The Fürstenweg, designed as an old
avenue of lime trees, leads to the floodplain forest and on to the banks
of the Salzach. It forms the axis of the castle building and the
Sternweiher, also extending far into the landscape.
The Great Garden
Axis starts with the fountains with a sculpture of the goddess Diana. As
a result, it forms the axis of symmetry of the ornamental large water
parterre to the east and continues in a straight line through the
hunting garden, the floodplain forest and over the Salzach to the
elevated Goldenstein Castle. Originally, the axis was deliberately
interrupted by the artificially created high strawberry mountain with
grottos as the center of the ornamental palace garden. The Great Garden
Axis was made even more visible in the landscape around 1730 by planting
a spruce avenue running on both sides in the hunting garden, at the same
time the Strawberry Mountain was removed. Another axis leads from Anif
Castle to Goldenstein Castle. A short stretch of this formerly longer
avenue is still visible today.

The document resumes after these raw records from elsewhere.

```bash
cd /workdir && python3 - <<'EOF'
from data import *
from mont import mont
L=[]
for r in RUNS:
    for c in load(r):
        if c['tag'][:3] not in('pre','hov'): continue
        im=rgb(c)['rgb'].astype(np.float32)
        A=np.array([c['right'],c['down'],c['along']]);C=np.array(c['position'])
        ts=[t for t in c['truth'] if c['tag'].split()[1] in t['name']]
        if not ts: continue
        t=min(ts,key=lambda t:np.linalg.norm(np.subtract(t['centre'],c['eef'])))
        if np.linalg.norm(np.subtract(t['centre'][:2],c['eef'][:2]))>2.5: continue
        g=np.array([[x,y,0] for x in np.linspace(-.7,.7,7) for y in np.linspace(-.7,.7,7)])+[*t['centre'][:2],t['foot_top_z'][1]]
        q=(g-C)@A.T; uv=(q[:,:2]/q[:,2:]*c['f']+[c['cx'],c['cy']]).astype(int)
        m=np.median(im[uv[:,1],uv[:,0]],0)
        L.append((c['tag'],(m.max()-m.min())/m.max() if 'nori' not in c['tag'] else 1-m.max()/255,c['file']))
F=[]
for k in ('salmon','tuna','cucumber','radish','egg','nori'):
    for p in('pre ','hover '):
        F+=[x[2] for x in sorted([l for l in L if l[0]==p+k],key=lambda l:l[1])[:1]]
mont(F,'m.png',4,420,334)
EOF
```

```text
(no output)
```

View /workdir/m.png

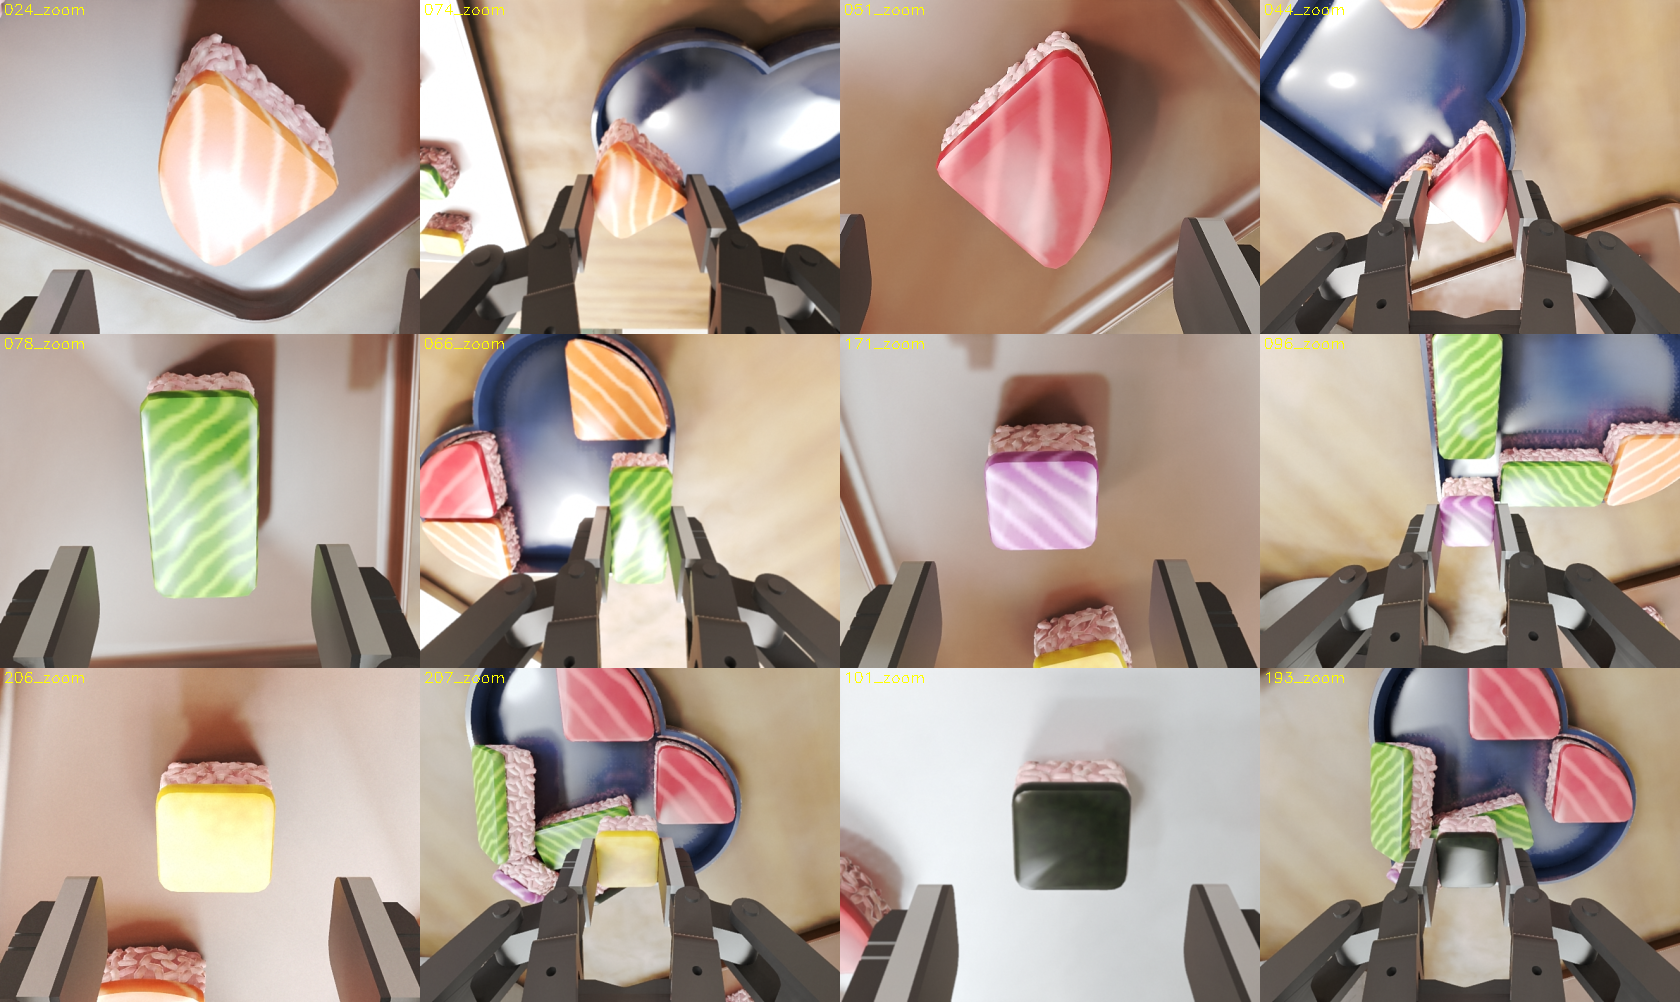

Hellbrunn Palace forms a kind of triangle
with Goldenstein Palace and Anif Palace.
The Keltenweg (on today's
city boundary between Anif and the city of Salzburg) forms the long axis
to the west in the direction of Glanegg Castle.
The row of oaks in
Hellbrunn Palace Park is also a protected part of the landscape
(GLT100).
pictures and quotes
“What you see here of lovely
hills, lush meadows and sparkling waters, Markus Sittikus, Archbishop of
Salzburg and sovereign, not without pity admiring the neglected gifts of
nature, has girded with walls, adorned with theaters; he collected all
the different sources from a swamp and dedicated them to beloved
posterity in 1613.”
– Inscription on the central part of the Altemps
fountain
"Oh, what paradise on earth! The garden: a labyrinth of
waters, a play of naiads, a theater of flowers, an arena of those who
look around, Capitol of statues, museum of graces, a wealth of reasoned
contemplation in joyful gaze! Oh sweet solitude! O mysterious forest fit
only for a king! I lose myself in such forests, more so than in a
labyrinth. I just don't have the words to describe everything. I find
Venice embodied in the waters, but Rome is summed up in the artificial
buildings, so to speak.”
– Domenico Gisberti, 1670
Future
design along the Fürstenweg
Hellbrunn's former historic gardens
within the castle walls are currently still being used as unattractive,
asphalted car parking spaces. The once representative access area from
Hellbrunner Allee to the east portal of the palace is currently also an
asphalt parking lot. A relocation of these very disruptive parking
spaces and the merging of the various car and bus parking spaces into
one closed parking lot would be an option. As a result, the design of
the asphalt surfaces according to historical models is important.